Le président socialiste du département de Loire-Atlantique boude : « Sans éclairage du Premier ministre d’ici là, je ne me rendrai pas au rendez-vous organisé sur le sujet mardi prochain à Matignon. La feuille de route ne correspond pas aux engagements pris jusqu’à présent sur ce dossier par le nouveau Président de la République, qui avait dit vouloir "respecter le résultat du référendum et faire cet aéroport" » s’agace Philippe Grosvalet, méfiant à la découverte du casting des experts mandatés : « Les profils des trois médiateurs nommés ce jeudi 1er juin par le Premier ministre ne garantissent ni l’impartialité, ni l’indépendance de leur mission. Là encore, c’est contraire aux engagements du Président de la République. »

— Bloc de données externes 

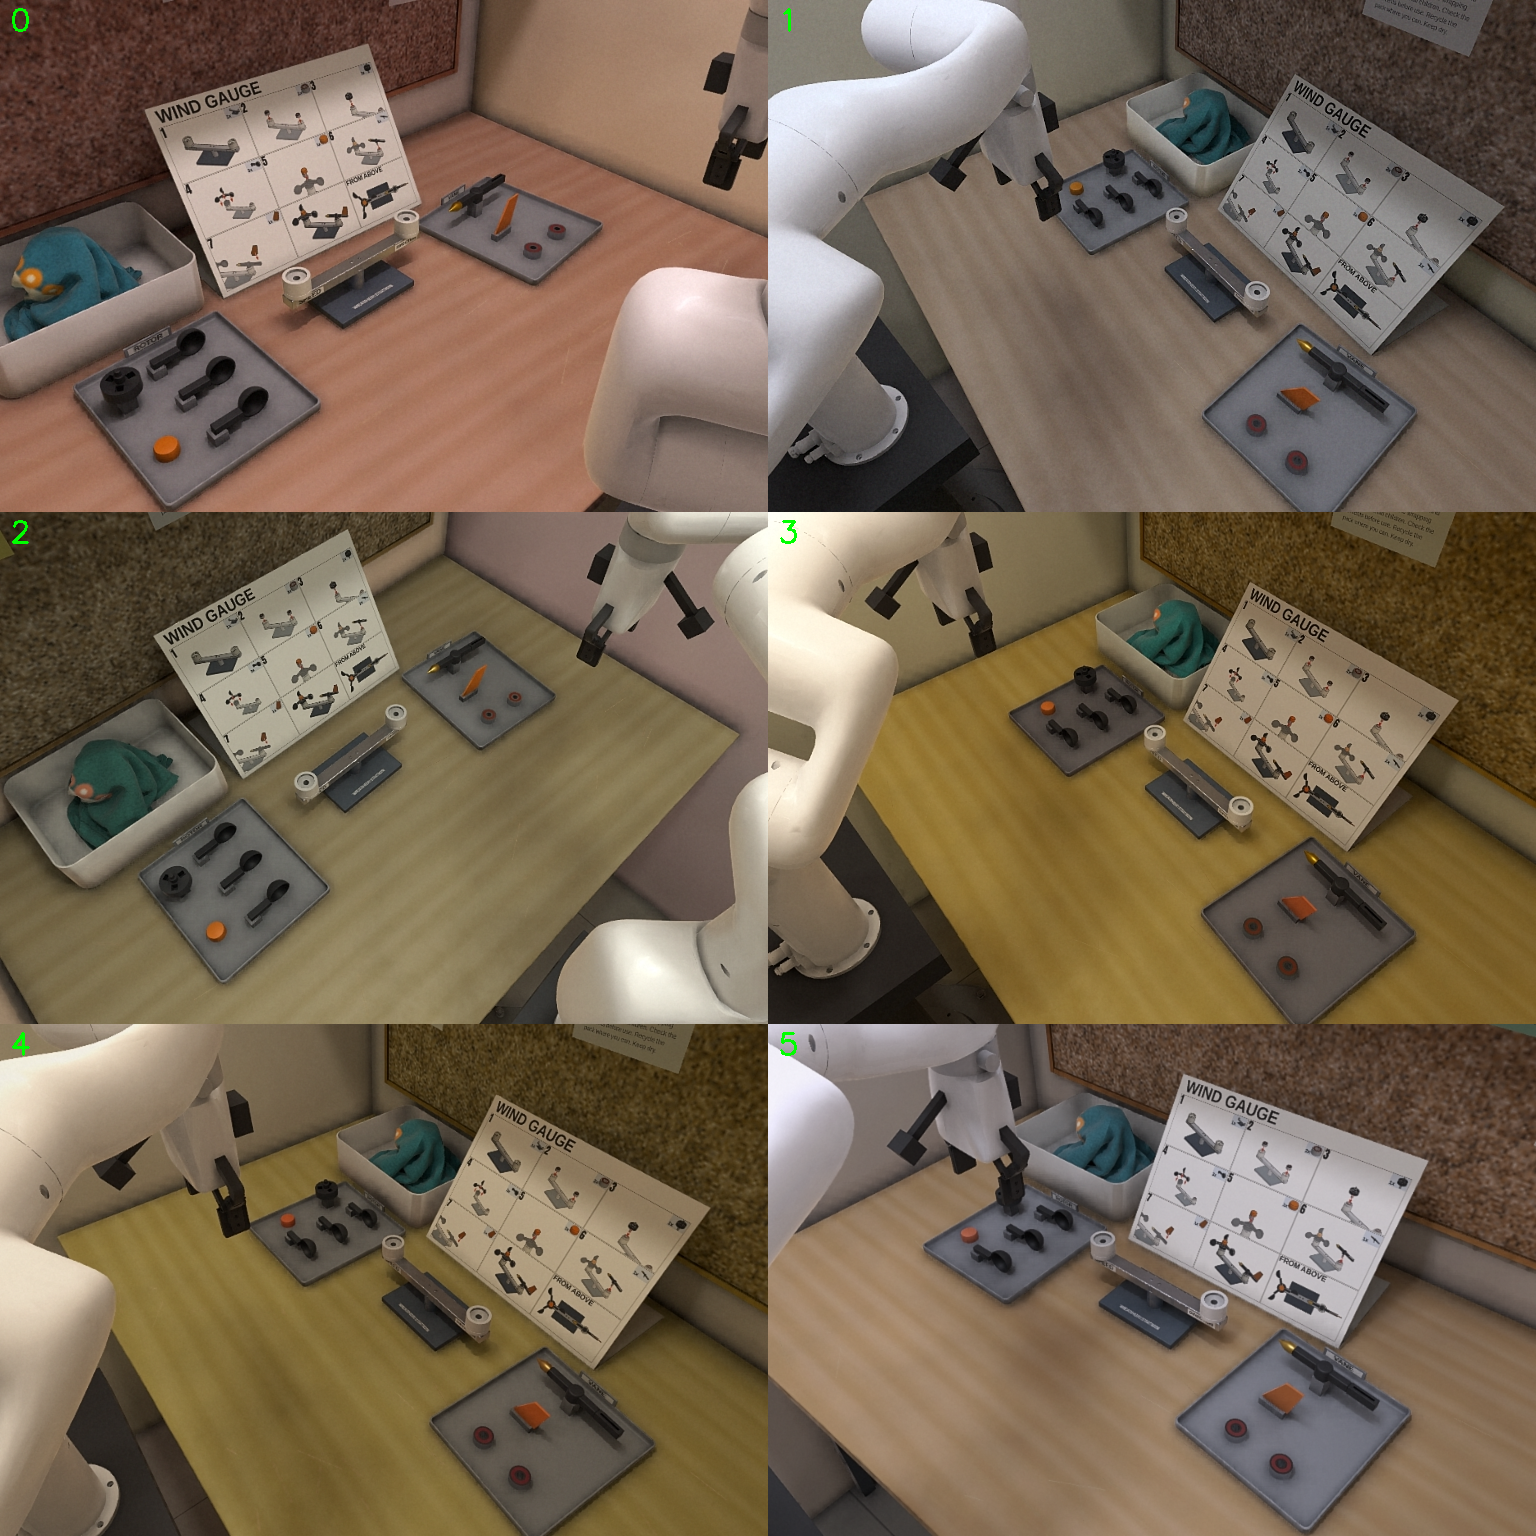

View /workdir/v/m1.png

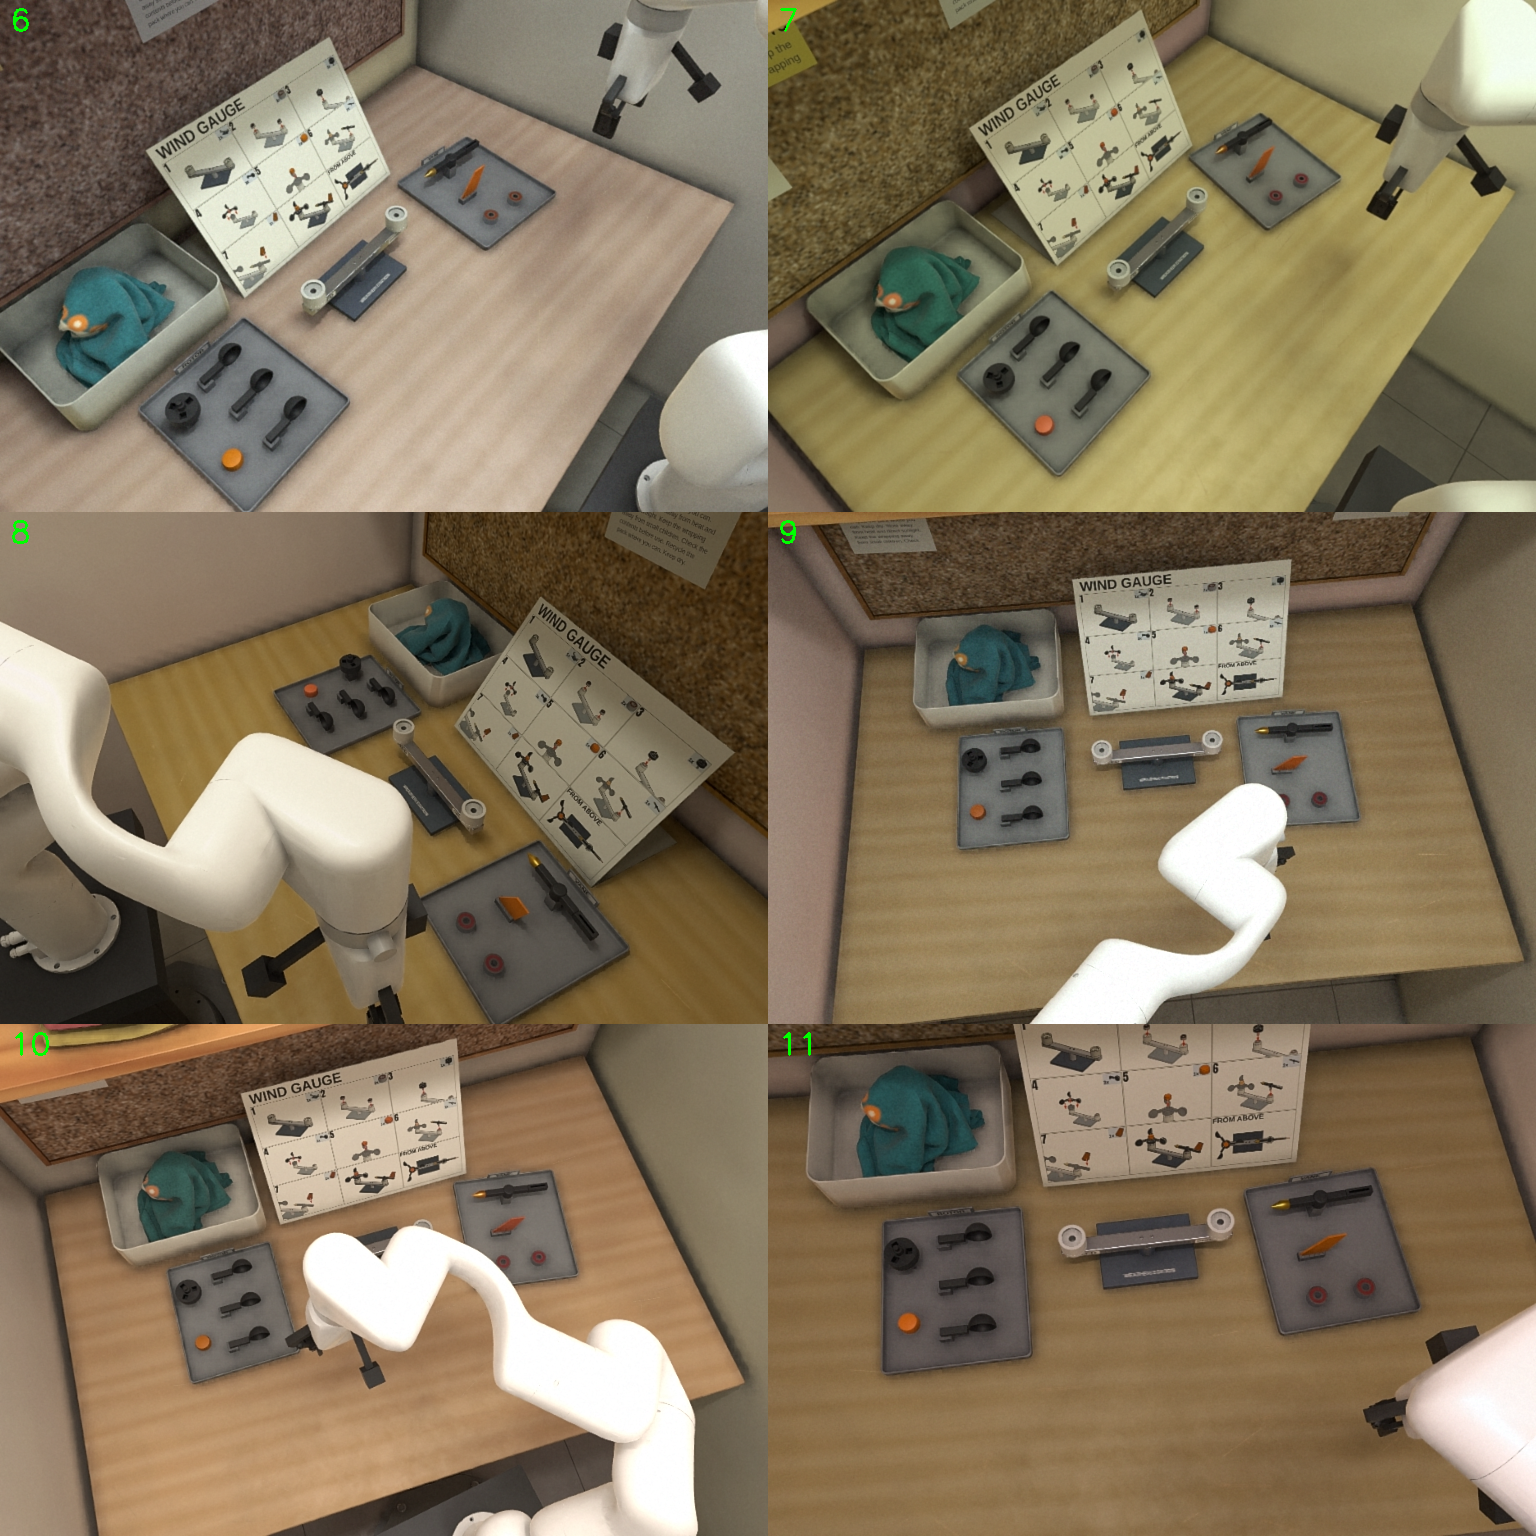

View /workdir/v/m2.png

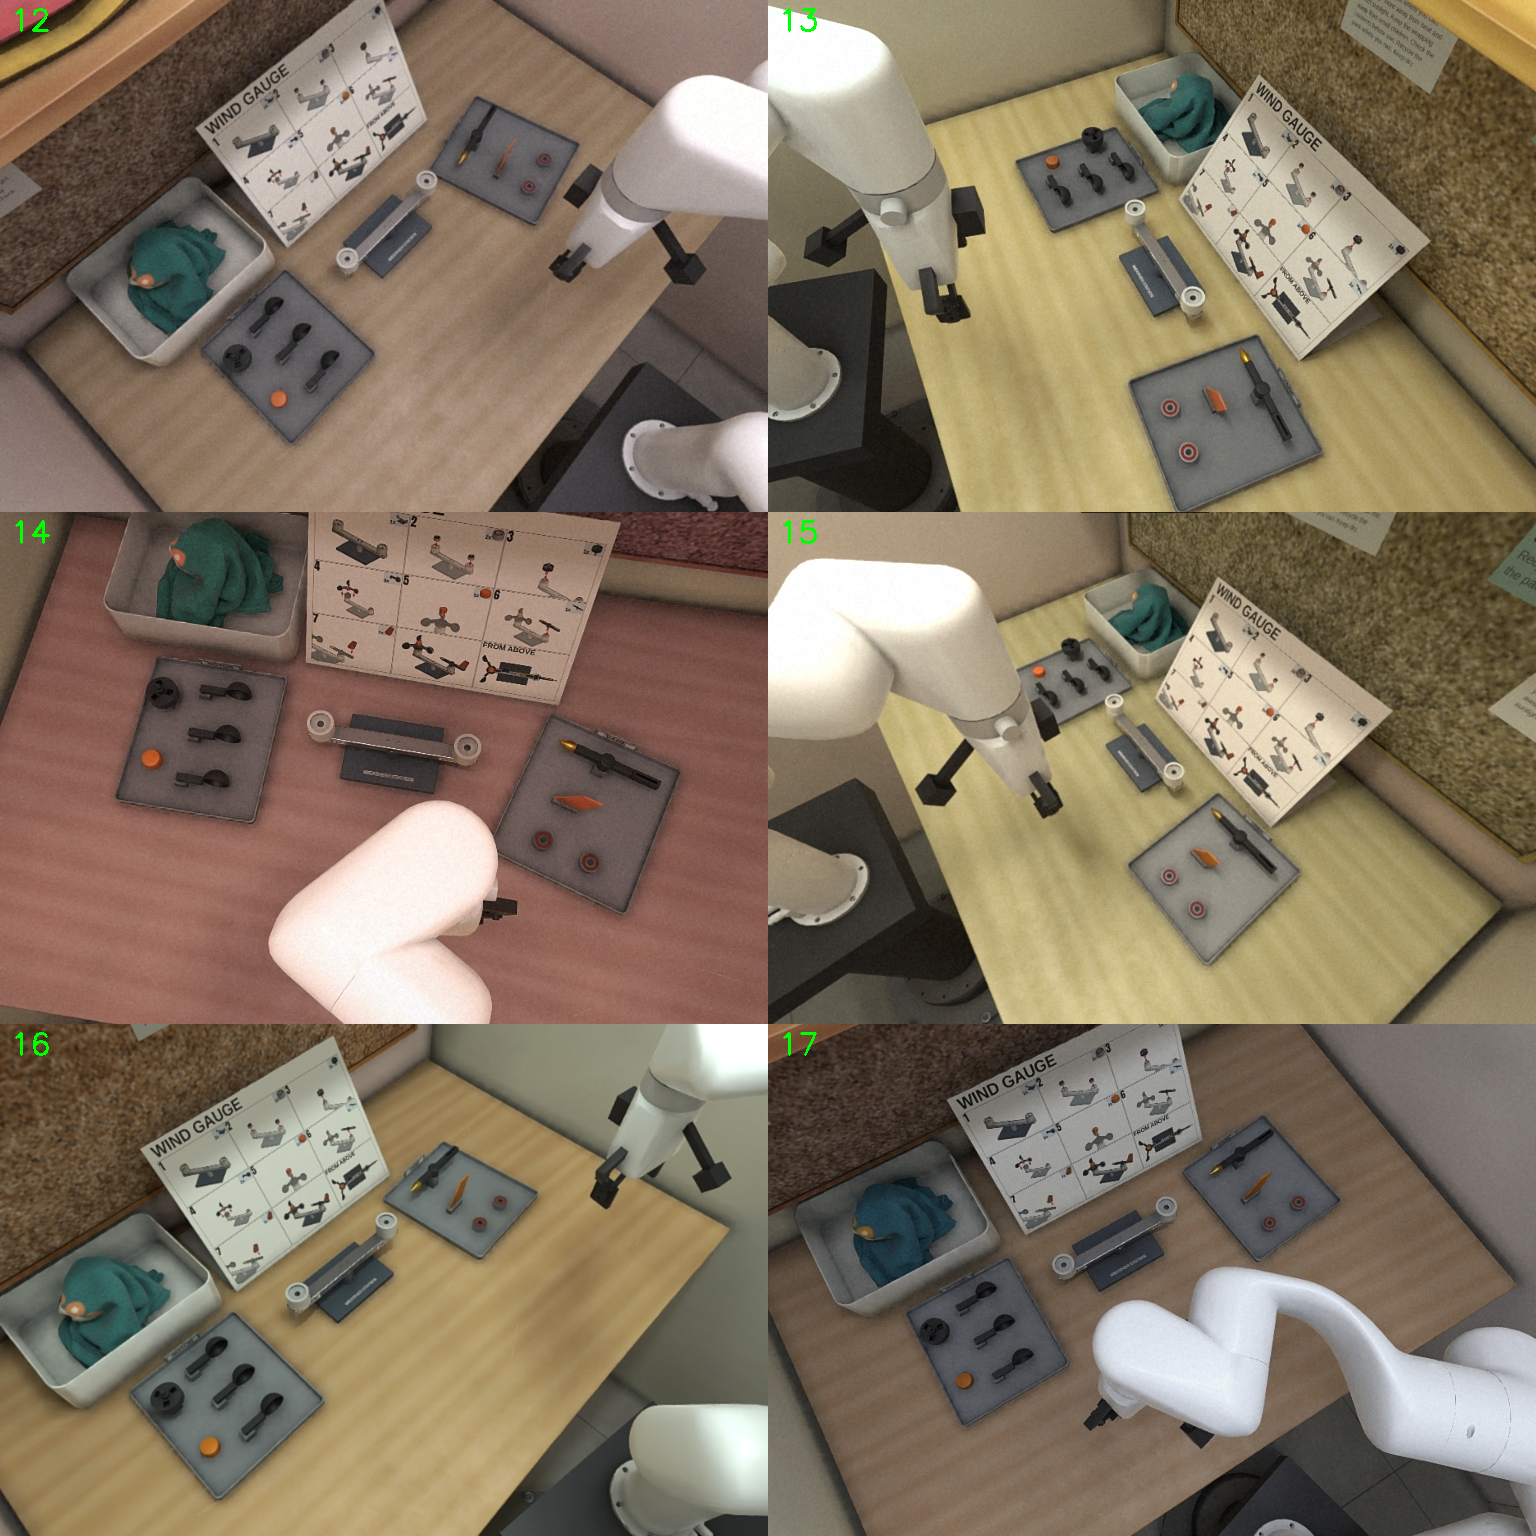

A la tête de la Région des Pays de la Loire, le toujours très remonté Bruno Retailleau, LR, tonne : « J’apprends avec stupéfaction que l’expert aéronautique nommé par le Gouvernement pour la médiation à Notre-Dame-des-Landes n’est autre que Gérard Feldzer, opposant notoire à l’aéroport du Grand Ouest, ancien directeur de campagne de Nicolas Hulot en 2006-2007 et ancien Conseiller régional d’Île-de-France sur la liste Europe Écologie entre 2010 et 2015. Je rappelle que ce parti soutient officiellement l’occupation illégale de la ZAD et a remis en cause le résultat de la consultation démocratique du mois de juin dernier. »

La principale association pro-NDL, Des ailes pour l’Ouest, refuse mordicus de participer à « une parodie de conciliation », tout en fustigeant la nomination de « deux opposants notoires comme médiateurs ».